Melvin Ajoyan, responsable de la maison d'hôtes de KASA à Erevan, Arménienne de Syrie, pratique des approches minimalistes dans sa vie et au travail aussi: elle cherche toujours des solutions intéressantes pour redonner une nouvelle vie aux objets. Au lieu de jeter les réciptients en verre achetés pour la maison d'hôtes, elles les transforme en pots à confiture! Et les bouteilles en plastique utilisées par ses hôtes finissent par être collectées par elle pour le recyclage.
Toutes ces personnes et leurs collègues - il est impossible de les présenter tous dans le cadre d’un seul article, et nous en sommes fiers! - ont également initié des pratiques minimalistes au sein de leurs équipes à Gumri comme à Erevan.
De manière collective, les collaborateurs de KASA:
Réutilisent le papier, les bouteilles et les boîtes en plastique pour les pauses.
Partagent et échangent la nourriture durant les pauses, qu’elles emmènent de la maison ou préparent sur place, les vêtements de grossesse ainsi que ceux pour les nouveaux-nés pour éviter des achats temporaires et superflus, les bijoux qu’elles ne portent plus.
Remplacent les sacs en plastique par des sacs en tissu pour les achats, les verres en plastique par des verres ordinaires.

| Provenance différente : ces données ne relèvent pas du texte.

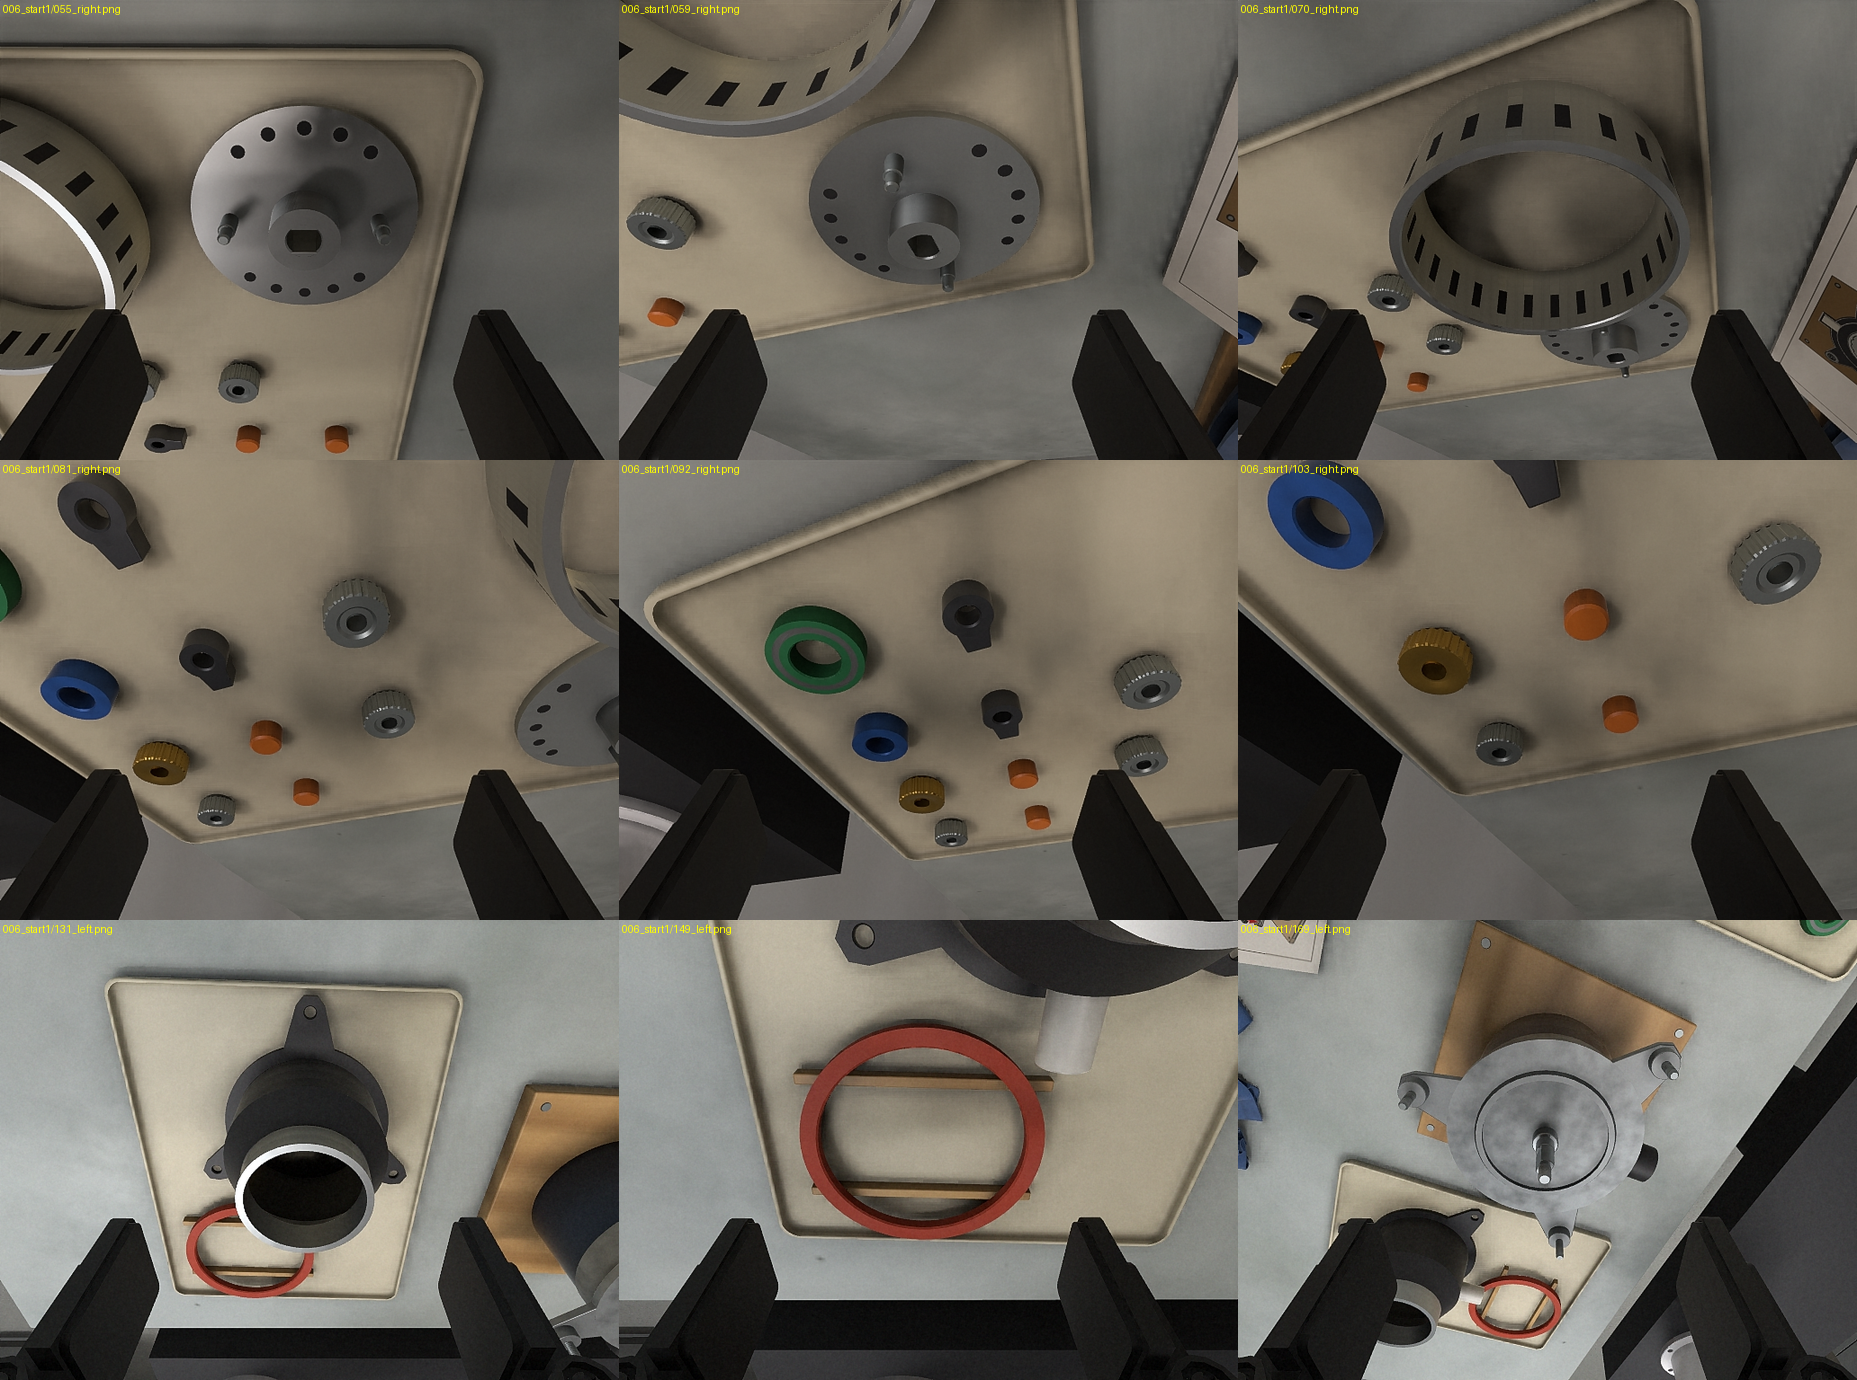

Offrent régulièrement les habits en bon état qu’ils ne portent plus à des familles défavorisées.
Recyclent le papier, les bouteilles en plastique et en verre non-utilisées.
Réduisent leur consommation d’eau et d’électricité, etc.
Tous ces petits gestes qui, additionnés, réalisent une grande différence, définissent désormais la culture de KASA. C’est un chemin sur lequel nous continuons à avancer à la fois avec humilité et fermeté, conscients de notre responsabilité de laisser aux générations futures une Planète encore habitable.